Voormalige premier van Bangladesh Hasina veroordeeld tot zes maanden in minachtingszaak
Sheikh Hasina, de afgezet premier van Bangladesh en voorzitter van de Awami League, is veroordeeld tot zes maanden gevangenisstraf wegens minachting van de rechtbank door het Internationale Straftribunaal van Bangladesh (ICT).
Het drieleden tellende tribunaal, onder leiding van rechter Golam Mortuza Mozumder, heeft het vonnis woensdag in afwezigheid van Hasina uitgesproken. De straf gaat in bij haar arrestatie of vrijwillige overgave, aldus aanklager Muhammad Tajul Islam tegen de pers.
Hasina, die na een door studenten geleide opstand vorig augustus naar India is gevlucht, wordt geconfronteerd met verschillende aanklachten.
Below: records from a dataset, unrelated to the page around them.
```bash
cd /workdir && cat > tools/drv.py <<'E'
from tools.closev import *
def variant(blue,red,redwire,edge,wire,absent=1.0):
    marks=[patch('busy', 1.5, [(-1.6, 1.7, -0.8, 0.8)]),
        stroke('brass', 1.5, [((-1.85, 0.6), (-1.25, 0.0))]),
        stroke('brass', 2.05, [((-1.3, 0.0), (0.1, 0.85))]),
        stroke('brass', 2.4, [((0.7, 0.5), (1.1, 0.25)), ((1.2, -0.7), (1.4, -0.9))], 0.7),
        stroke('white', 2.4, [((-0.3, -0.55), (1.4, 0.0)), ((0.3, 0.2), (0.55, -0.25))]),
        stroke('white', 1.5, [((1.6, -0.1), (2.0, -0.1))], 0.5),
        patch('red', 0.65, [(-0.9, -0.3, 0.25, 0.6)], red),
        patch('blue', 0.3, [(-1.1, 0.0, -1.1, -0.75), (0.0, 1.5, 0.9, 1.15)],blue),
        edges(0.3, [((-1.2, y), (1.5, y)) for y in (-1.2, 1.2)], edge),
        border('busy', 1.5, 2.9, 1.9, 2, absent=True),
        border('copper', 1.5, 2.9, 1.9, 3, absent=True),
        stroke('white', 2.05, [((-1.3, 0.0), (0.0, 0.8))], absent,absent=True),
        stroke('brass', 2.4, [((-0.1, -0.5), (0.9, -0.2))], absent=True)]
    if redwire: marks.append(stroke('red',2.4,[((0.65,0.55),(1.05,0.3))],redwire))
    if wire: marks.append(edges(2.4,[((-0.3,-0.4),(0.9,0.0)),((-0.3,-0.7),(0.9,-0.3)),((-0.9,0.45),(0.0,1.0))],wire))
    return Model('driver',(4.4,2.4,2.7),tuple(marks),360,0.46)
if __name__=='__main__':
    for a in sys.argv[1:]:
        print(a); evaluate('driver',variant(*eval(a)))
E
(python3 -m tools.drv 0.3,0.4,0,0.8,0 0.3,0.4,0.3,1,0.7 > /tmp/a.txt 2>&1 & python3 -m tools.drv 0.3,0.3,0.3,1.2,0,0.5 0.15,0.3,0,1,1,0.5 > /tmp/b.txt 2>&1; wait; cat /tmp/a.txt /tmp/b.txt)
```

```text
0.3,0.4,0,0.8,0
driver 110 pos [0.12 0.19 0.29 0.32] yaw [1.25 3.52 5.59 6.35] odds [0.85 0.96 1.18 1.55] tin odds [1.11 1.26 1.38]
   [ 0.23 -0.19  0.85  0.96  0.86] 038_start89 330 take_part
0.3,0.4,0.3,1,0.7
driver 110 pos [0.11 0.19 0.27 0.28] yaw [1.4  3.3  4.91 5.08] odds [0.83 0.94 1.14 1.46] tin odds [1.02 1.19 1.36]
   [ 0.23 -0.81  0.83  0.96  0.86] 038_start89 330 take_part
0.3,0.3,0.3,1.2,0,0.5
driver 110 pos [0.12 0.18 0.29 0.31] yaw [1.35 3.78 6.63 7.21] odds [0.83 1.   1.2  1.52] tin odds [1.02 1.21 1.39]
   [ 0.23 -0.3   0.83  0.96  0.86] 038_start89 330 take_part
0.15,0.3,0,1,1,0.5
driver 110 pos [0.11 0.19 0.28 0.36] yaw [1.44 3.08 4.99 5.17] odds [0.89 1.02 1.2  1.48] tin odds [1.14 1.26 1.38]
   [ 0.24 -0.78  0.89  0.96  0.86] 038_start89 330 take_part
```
Dit is de eerste keer dat ze een formeel vonnis heeft gekregen in een van de zaken.
Shakil Akand Bulbul, een senior figuur binnen de verboden studentenorganisatie Chhatra League van de Awami League, is ook veroordeeld tot twee maanden in dezelfde zaak.
De aanklachten van minachting zijn voortgevloeid uit een audiobestand waarin Hasina naar verluidt heeft gezegd: āEr zijn 227 zaken tegen mij, dus ik heb nu een vergunning om 227 mensen te doden.ā Een forensisch rapport van de overheid bevestigde later de authenticiteit van de opname.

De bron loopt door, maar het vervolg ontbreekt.